Mês passado, o Telecine exibiu um festival dedicado aos filmes do folclórico detetive chinês, Charlie Chan. Célebre pela numerosa prole (tratada por filho nº1, filho nº2...) e pelos provérbios que dispara ao longo de suas investigações, Chan foi criado em 1925 pelo escritor Earl Derr Biggers. O enorme sucesso literário acabou por levar o personagem para a telona, onde protagonizou uma interminável série de filmes produzidos pela Fox (1931-1942) e pela Monogram (1944-1949). Porém, a longevidade de Chan não encontrou eco nos seus intérpretes, o que fez a inconfundível barbicha oriental ser ostentada por três diferentes atores: Warner Oland, Sidney Toler e Roland Winters. O personagem também recebeu adaptações para os quadrinhos e desenho animado (passava na Bandeirantes ou na Manchete?). Diante de tamanho currículo, até animei-me a encarar o tal festival. Só que falhei miseravelmente. Tentei assistir a dois ou três filmes e não consegui chegar ao final de nenhum, mesmo procurando levar apenas na base da curiosidade. Achei-os tão datados quanto aqueles seriados exibidos em matinês dos anos 40, verdadeiras peças arqueológicas (ex: Flash Gordon e Homem-Foguete). O incrível é que tem gente que é fanática por esse tipo de obra, coleciona e o escambau. Só a nostalgia explica. Portanto, ficamos combinados assim: a melhor aparição de Charlie Chan nas telas continua sendo, por vias tortas, a sátira feita por Peter Sellers (foto) na genial comédia Assassinato por morte. No enredo, escrito por Neil Simon, os cinco maiores detetives do mundo são convidados a jantar na mansão de um milionário excêntrico que os desafia a solucionar um crime que ocorrerá exatamente à meia-noite. Além de Chan, aqui chamado de Sidney Wang, também comparecem Sam Spade (Sam Diamond), Hercule Poirot (Milo Perrier), Miss Jane Marple (Miss Jessica Marbles) e Nick e Nora Charles (Dick e Dora Charleston). O elenco estelar conta ainda com David Niven, Maggie Smith, Alec Guinness, Peter Falk, Truman Capote...
Bom, para não dar a impressão de total perda de tempo, cumpre dizer que um dos filmes exibidos pelo Telecine - Charlie Chan no Egito (1935), para ser mais específico - esconde uma baita surpresa na figura de uma obscura coadjuvante de nome Rita Cansino.

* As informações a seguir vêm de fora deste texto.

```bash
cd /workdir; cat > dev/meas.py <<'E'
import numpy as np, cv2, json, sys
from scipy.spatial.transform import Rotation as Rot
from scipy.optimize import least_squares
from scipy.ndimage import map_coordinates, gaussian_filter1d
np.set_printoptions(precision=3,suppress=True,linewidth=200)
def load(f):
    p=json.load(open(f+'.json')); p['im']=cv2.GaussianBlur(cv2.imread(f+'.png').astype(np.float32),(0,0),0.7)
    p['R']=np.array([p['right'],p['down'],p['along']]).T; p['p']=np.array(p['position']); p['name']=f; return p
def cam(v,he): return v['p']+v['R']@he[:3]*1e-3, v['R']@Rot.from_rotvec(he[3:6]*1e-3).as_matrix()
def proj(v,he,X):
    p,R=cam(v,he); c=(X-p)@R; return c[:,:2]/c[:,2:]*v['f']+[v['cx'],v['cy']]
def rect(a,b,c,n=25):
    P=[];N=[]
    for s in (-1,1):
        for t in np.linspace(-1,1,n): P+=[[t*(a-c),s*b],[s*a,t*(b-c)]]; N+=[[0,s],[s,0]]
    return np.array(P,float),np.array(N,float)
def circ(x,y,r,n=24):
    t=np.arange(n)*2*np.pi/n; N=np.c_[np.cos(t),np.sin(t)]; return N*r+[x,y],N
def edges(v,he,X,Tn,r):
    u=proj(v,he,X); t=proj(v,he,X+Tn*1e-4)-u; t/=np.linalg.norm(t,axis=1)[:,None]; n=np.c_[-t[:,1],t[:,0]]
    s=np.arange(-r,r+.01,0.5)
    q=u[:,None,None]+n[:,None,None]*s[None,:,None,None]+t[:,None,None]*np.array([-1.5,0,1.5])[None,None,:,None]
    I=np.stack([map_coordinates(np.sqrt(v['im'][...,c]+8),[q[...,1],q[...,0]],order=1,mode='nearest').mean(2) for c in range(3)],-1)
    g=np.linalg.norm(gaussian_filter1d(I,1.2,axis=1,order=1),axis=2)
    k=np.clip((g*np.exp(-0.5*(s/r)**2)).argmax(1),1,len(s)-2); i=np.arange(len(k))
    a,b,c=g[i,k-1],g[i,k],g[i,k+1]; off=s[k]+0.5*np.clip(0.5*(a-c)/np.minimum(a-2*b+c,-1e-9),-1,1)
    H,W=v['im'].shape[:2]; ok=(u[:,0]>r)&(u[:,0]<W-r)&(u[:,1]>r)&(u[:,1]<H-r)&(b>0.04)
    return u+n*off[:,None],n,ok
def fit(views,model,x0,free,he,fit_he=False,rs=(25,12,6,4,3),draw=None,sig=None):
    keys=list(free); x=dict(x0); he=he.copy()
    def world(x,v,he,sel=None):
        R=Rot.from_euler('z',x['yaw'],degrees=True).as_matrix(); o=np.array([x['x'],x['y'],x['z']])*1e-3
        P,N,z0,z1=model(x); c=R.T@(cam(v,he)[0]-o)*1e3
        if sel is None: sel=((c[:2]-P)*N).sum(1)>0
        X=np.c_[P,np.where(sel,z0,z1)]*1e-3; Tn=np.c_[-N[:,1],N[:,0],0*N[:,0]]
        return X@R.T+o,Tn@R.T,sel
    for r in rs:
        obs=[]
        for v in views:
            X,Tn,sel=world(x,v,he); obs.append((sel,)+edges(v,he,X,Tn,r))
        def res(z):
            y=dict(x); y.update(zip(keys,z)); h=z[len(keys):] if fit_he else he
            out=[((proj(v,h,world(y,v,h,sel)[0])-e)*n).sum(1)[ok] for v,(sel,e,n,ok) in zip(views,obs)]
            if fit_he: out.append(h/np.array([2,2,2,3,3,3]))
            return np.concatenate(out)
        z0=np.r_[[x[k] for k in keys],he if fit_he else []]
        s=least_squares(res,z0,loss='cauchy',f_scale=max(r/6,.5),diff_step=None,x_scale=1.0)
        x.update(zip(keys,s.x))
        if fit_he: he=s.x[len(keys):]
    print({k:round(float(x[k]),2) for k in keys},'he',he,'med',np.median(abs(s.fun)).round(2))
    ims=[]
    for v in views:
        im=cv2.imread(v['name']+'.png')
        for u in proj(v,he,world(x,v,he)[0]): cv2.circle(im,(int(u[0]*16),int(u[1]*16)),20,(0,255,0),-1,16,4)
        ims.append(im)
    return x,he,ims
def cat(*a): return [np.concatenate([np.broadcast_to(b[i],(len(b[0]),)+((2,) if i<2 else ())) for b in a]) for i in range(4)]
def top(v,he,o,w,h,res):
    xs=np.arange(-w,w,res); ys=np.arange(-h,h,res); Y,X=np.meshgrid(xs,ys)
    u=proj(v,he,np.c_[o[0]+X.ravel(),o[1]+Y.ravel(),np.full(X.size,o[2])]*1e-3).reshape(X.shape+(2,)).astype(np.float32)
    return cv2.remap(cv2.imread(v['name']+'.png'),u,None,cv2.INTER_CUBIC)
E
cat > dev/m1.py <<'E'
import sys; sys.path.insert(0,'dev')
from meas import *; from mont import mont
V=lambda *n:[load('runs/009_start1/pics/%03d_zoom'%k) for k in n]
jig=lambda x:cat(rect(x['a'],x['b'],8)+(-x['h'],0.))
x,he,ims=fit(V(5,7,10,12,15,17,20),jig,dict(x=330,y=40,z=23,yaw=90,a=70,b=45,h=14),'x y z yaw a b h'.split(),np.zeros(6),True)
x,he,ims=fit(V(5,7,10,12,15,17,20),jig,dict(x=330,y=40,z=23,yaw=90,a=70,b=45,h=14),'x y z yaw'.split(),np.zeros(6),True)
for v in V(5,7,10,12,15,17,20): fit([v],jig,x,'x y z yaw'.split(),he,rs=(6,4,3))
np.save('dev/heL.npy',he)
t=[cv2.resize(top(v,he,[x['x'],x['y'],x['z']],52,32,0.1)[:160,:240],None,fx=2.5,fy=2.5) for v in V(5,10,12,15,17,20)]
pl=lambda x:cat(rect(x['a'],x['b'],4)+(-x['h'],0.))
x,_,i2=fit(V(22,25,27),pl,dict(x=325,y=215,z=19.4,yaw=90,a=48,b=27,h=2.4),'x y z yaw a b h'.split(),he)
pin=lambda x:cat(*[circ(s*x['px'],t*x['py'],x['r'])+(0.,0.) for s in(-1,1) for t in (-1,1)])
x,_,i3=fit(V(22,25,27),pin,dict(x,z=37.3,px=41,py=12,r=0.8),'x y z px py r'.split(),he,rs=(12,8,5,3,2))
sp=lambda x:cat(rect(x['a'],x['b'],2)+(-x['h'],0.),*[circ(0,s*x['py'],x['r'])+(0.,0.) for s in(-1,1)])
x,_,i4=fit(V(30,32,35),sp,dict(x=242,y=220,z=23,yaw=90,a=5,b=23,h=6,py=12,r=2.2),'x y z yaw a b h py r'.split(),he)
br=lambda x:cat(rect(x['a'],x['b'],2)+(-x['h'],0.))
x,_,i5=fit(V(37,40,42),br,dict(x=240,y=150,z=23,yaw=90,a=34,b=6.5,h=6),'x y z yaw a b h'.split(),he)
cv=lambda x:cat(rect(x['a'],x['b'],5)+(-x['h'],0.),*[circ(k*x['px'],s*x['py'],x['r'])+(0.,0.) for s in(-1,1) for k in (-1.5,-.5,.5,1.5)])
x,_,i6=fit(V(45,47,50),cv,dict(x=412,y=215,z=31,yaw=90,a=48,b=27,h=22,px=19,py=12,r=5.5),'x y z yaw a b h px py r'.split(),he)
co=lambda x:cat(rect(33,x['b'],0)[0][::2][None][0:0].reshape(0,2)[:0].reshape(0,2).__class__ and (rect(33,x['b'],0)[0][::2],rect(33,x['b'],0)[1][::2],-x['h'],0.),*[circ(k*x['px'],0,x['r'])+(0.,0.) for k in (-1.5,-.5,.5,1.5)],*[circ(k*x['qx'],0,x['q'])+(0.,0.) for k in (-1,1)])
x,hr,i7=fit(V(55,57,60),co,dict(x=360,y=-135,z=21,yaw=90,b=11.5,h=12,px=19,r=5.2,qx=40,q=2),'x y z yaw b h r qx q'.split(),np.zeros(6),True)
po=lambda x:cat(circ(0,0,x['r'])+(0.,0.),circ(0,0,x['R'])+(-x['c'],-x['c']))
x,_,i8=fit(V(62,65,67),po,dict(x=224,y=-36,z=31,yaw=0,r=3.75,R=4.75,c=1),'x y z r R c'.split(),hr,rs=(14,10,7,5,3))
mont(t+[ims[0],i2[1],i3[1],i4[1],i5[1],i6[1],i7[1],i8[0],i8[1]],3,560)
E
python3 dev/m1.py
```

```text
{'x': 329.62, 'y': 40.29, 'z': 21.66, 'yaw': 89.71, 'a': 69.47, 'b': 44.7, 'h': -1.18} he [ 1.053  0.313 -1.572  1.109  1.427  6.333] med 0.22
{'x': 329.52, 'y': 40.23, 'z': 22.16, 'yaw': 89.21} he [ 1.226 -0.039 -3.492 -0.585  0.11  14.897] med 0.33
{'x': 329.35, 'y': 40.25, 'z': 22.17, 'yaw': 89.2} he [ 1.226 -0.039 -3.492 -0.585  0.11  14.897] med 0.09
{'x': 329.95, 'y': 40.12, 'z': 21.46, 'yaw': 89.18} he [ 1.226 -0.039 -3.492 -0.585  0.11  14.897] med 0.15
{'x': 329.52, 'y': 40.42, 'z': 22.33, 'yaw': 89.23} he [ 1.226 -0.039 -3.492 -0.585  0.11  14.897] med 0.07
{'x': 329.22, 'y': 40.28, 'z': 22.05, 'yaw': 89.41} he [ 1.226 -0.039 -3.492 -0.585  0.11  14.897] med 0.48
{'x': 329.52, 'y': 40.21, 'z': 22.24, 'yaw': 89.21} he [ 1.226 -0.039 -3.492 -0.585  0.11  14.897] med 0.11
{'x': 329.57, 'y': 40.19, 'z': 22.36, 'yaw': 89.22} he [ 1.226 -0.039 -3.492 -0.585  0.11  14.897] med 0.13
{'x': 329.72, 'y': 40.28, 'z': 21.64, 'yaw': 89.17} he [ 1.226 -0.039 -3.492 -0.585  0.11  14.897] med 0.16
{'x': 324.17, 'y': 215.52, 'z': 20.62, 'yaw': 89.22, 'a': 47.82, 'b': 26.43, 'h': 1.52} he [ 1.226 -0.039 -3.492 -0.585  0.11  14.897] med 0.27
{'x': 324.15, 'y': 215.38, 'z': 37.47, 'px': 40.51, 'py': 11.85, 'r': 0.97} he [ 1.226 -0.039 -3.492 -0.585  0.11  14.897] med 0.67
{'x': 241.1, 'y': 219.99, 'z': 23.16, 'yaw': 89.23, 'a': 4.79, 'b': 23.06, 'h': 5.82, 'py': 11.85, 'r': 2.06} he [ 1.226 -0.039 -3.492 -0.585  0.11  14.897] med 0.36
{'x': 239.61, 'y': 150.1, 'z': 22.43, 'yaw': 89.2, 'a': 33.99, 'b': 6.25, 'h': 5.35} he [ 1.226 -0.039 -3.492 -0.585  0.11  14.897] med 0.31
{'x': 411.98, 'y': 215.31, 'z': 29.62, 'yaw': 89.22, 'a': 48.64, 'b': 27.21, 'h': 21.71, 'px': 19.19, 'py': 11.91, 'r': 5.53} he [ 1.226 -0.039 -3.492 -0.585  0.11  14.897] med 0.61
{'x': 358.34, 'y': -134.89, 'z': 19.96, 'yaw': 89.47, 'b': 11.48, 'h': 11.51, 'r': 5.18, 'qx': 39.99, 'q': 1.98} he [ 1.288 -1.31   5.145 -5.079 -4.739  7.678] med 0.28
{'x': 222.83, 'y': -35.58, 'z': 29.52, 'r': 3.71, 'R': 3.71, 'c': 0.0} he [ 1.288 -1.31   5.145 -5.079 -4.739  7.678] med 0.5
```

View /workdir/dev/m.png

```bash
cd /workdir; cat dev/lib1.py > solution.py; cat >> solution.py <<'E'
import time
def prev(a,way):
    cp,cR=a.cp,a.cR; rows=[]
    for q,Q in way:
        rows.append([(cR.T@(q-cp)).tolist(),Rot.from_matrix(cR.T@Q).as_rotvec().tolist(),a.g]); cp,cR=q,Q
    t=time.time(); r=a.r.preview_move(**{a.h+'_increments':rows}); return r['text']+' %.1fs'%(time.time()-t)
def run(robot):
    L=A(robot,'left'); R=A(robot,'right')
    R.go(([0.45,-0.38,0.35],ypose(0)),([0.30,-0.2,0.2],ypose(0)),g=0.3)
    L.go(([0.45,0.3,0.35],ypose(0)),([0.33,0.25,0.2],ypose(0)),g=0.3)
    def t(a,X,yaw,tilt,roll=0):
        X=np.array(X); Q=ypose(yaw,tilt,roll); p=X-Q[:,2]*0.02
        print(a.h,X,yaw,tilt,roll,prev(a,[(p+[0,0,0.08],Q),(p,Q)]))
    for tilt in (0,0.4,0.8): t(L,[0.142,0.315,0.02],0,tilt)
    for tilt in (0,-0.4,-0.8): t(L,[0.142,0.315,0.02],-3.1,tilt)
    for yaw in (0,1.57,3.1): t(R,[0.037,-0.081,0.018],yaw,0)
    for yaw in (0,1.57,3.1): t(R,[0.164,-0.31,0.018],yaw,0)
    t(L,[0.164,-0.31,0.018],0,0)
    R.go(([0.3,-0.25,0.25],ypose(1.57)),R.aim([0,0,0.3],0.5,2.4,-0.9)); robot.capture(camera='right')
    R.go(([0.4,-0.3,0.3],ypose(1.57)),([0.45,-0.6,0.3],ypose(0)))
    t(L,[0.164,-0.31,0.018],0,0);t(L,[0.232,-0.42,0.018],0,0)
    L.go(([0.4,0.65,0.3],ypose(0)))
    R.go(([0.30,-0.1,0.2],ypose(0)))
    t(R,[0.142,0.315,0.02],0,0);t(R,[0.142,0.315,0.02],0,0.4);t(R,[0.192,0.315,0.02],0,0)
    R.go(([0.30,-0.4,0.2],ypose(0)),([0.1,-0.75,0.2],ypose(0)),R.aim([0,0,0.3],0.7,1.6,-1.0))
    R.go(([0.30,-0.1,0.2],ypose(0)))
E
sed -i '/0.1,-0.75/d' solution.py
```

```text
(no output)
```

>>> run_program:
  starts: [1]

É impressionante constatar que, após erguer a linha do cabelo à custa de muita eletrólise e tê-lo pintado de ruivo, essa chicana desprovida de maiores atrativos transformou-se em Rita Hayworth, maior símbolo sexual do cinema nos anos 40. Não foi à toa que Hollywood recebeu a alcunha de "fábrica de ilusões".
Para encerrar com uma curiosidade, vai aí uma bem humorada resenha de Charlie Chan no México, escrita nos tempos em que o diretor francês François Truffaut ainda exercia seus dotes de crítico de cinema. O texto faz parte do livro "Os filmes de minha vida", publicado pela Nova Fronteira.
Carta aberta ao senhor Chan, detetive chinês, Beverly Hills, Califórnia:
Rogamos senhor Chan abrir investigação auxiliado por honorável filho nº1 e honorável filho nº2 finalidade descobrir motivo por que série Charlie Chan cada vez pior. Warner Oland muito talento, Sidney Toler pouco talento, Roland Winters nem um pouco talento. Norman Foster honorável diretor, William Beaudine não honorável; sempre alinhavou trabalho. Sobre tabuinha de jade está escrito: "Loucura irmã do gênio", série filmes Charlie Chan cada dia menos louca que dia anterior. Envie rapidamente explicações. Honorários em dólares chineses. Que Confúcio esteja conosco.